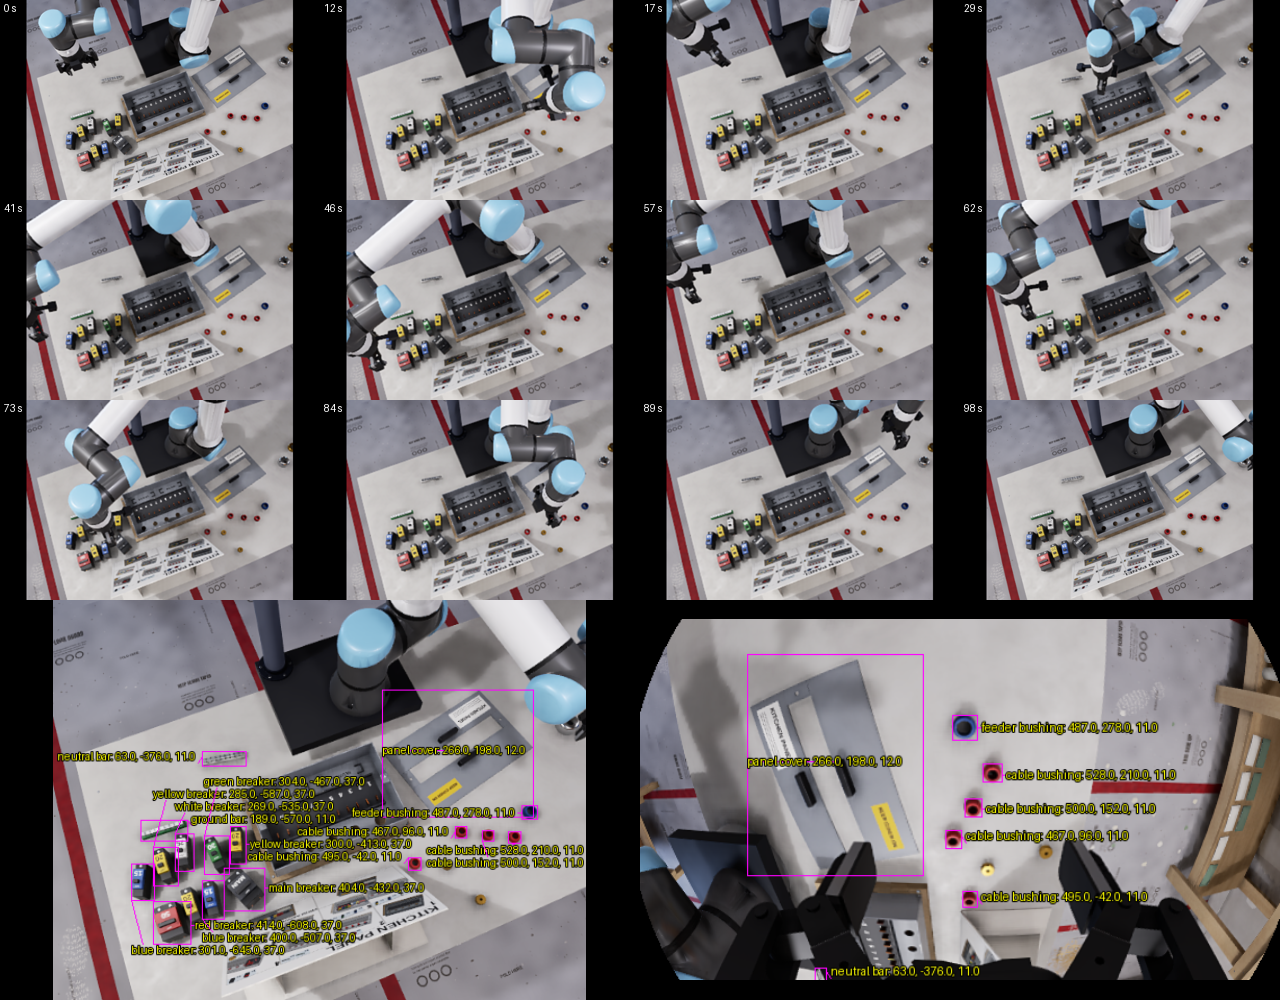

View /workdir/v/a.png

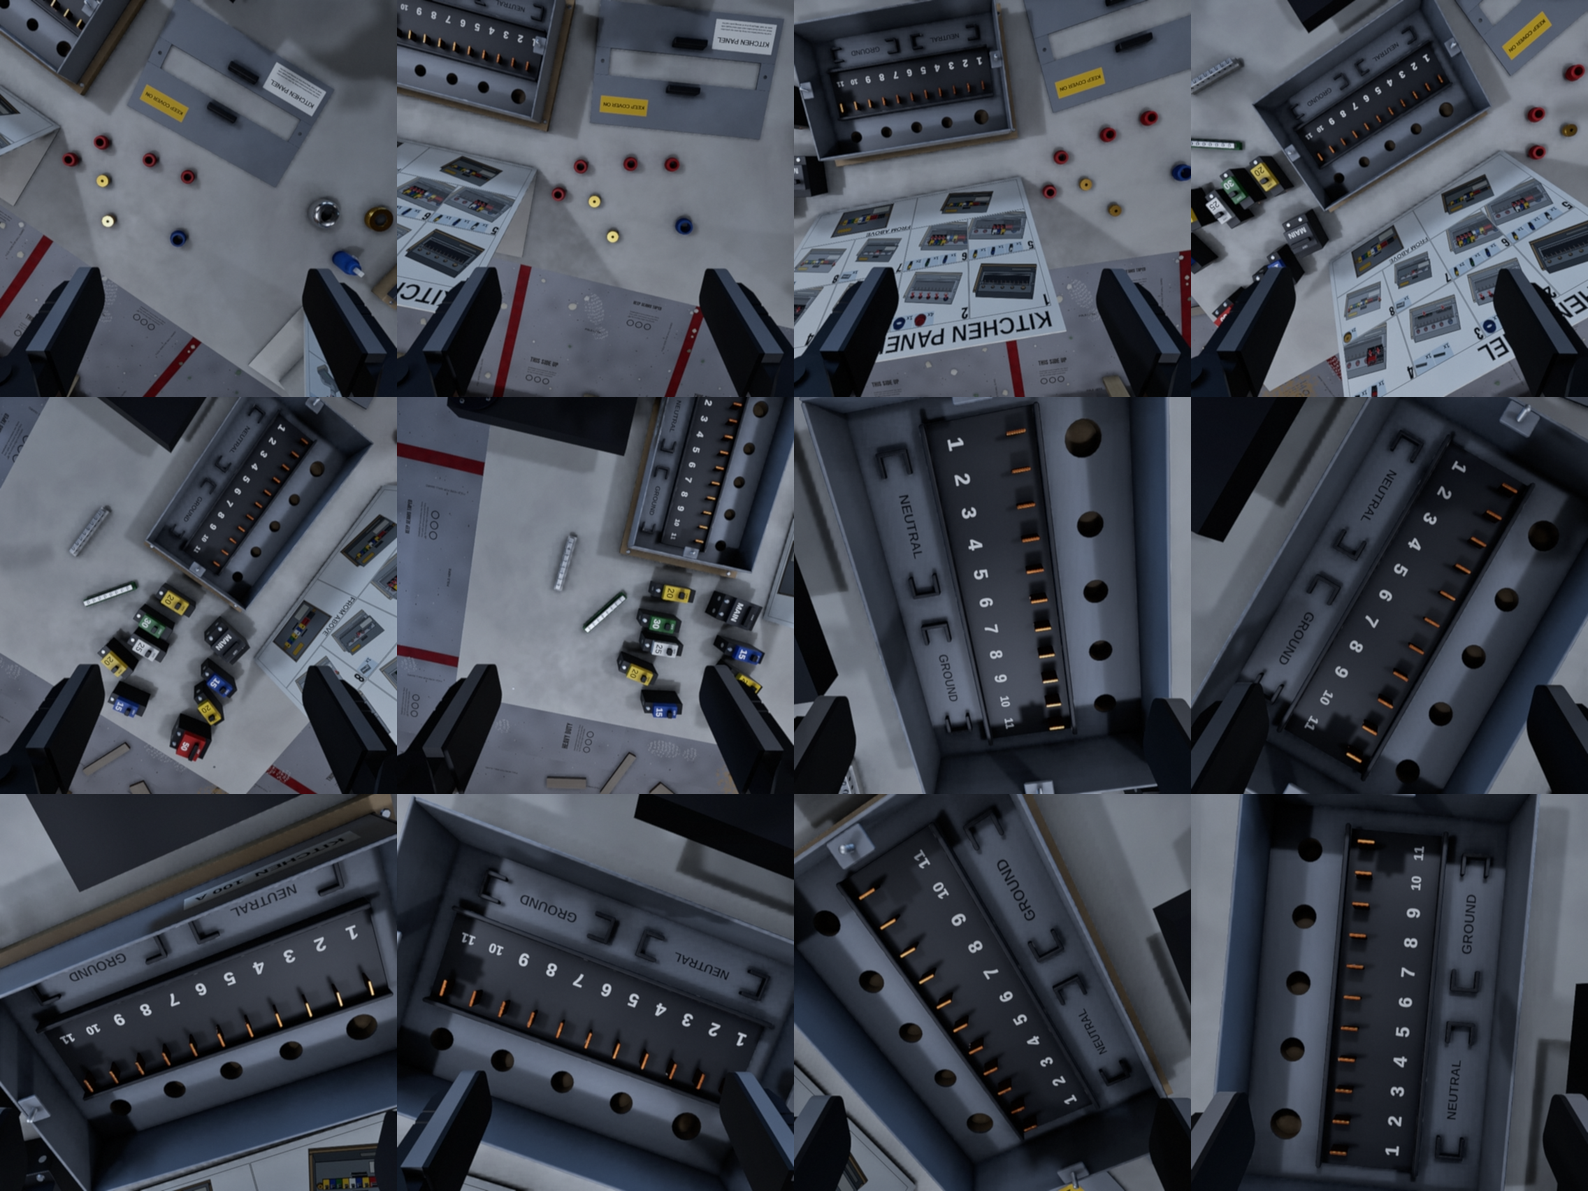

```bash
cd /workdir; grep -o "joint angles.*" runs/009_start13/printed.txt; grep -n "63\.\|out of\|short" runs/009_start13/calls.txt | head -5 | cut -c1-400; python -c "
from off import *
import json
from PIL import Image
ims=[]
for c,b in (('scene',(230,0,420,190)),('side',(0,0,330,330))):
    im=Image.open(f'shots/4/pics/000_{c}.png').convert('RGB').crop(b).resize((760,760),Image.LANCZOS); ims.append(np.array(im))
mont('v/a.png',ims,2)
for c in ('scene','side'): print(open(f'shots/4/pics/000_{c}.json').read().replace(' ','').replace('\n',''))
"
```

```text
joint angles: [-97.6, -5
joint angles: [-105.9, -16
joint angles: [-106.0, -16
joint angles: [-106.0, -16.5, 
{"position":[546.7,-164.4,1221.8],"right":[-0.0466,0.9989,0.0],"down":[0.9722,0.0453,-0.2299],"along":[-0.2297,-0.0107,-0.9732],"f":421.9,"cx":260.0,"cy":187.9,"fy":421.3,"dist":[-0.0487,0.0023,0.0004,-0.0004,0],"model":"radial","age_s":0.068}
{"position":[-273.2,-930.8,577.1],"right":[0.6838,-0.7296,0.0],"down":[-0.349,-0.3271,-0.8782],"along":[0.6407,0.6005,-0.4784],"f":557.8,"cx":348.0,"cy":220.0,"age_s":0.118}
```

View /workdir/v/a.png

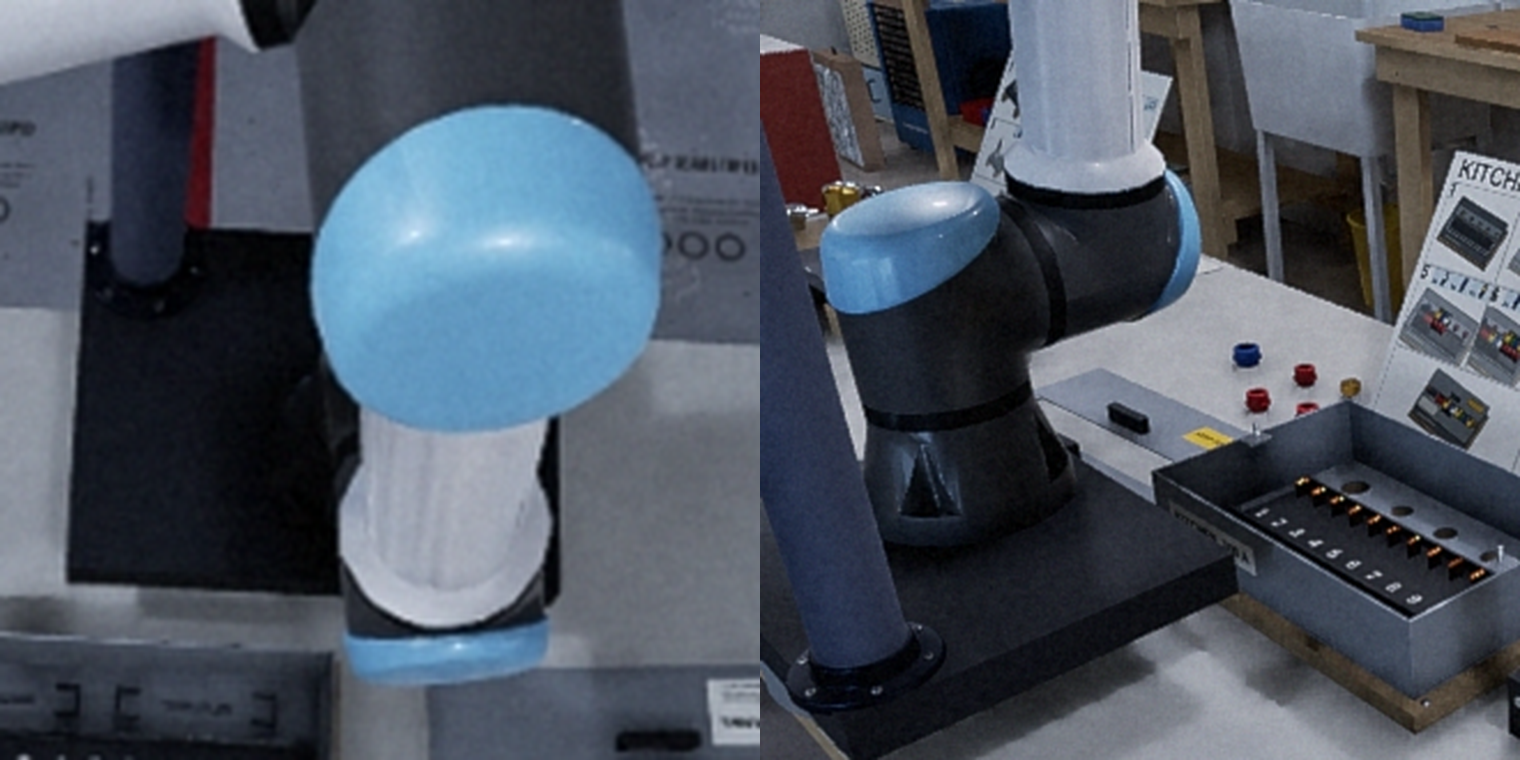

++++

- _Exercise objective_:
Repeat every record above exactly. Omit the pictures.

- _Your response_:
View /workdir/v/a.png


```bash
cd /workdir; grep -o "joint angles.*" runs/009_start13/printed.txt; grep -n "63\.\|out of\|short" runs/009_start13/calls.txt | head -5 | cut -c1-400; python -c "
from off import *
import json
from PIL import Image
ims=[]
for c,b in (('scene',(230,0,420,190)),('side',(0,0,330,330))):
    im=Image.open(f'shots/4/pics/000_{c}.png').convert('RGB').crop(b).resize((760,760),Image.LANCZOS); ims.append(np.array(im))
mont('v/a.png',ims,2)
for c in ('scene','side'): print(open(f'shots/4/pics/000_{c}.json').read().replace(' ','').replace('\n',''))
"
```

```text
joint angles: [-97.6, -5
joint angles: [-105.9, -16
joint angles: [-106.0, -16
joint angles: [-106.0, -16.5, 
{"position":[546.7,-164.4,1221.8],"right":[-0.0466,0.9989,0.0],"down":[0.9722,0.0453,-0.2299],"along":[-0.2297,-0.0107,-0.9732],"f":421.9,"cx":260.0,"cy":187.9,"fy":421.3,"dist":[-0.0487,0.0023,0.0004,-0.0004,0],"model":"radial","age_s":0.068}
{"position":[-273.2,-930.8,577.1],"right":[0.6838,-0.7296,0.0],"down":[-0.349,-0.3271,-0.8782],"along":[0.6407,0.6005,-0.4784],"f":557.8,"cx":348.0,"cy":220.0,"age_s":0.118}
```

View /workdir/v/a.png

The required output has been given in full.